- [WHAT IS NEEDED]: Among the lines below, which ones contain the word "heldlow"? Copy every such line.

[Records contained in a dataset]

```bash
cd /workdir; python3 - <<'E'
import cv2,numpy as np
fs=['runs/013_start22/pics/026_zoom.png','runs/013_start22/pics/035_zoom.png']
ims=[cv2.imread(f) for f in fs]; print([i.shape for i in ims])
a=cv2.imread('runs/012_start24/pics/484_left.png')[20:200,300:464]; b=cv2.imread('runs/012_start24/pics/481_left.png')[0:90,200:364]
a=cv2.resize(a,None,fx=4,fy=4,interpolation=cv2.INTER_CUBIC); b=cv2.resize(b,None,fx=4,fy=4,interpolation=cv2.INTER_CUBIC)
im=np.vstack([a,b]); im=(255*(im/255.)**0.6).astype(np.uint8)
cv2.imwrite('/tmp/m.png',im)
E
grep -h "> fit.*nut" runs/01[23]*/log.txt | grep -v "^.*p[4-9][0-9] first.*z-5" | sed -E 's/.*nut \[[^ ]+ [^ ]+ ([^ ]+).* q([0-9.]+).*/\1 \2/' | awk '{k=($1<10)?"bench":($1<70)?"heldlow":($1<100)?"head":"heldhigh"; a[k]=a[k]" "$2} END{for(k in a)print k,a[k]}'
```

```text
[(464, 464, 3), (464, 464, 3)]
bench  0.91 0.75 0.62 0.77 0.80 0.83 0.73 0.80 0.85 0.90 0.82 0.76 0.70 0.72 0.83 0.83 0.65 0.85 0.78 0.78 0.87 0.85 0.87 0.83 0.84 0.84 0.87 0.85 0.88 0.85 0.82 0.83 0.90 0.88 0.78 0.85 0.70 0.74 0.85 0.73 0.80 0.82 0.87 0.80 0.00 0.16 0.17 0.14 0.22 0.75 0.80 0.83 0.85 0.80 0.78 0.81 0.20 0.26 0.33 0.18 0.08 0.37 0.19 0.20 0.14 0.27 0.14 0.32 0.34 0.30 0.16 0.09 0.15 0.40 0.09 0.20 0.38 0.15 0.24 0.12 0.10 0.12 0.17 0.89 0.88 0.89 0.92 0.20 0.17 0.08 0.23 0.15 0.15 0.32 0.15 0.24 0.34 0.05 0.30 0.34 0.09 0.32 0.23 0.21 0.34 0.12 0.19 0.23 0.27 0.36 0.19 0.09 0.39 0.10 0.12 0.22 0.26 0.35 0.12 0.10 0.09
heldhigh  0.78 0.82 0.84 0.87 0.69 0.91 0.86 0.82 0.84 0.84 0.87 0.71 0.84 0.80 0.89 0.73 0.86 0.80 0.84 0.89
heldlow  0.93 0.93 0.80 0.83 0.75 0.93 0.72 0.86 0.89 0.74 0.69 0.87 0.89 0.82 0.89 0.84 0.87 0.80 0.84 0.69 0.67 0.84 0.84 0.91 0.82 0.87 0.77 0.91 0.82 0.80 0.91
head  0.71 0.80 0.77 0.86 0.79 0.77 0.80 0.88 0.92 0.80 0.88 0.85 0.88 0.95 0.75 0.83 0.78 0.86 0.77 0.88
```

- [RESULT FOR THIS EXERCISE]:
grep -h "> fit.*nut" runs/01[23]*/log.txt | grep -v "^.*p[4-9][0-9] first.*z-5" | sed -E 's/.*nut \[[^ ]+ [^ ]+ ([^ ]+).* q([0-9.]+).*/\1 \2/' | awk '{k=($1<10)?"bench":($1<70)?"heldlow":($1<100)?"head":"heldhigh"; a[k]=a[k]" "$2} END{for(k in a)print k,a[k]}'
heldlow  0.93 0.93 0.80 0.83 0.75 0.93 0.72 0.86 0.89 0.74 0.69 0.87 0.89 0.82 0.89 0.84 0.87 0.80 0.84 0.69 0.67 0.84 0.84 0.91 0.82 0.87 0.77 0.91 0.82 0.80 0.91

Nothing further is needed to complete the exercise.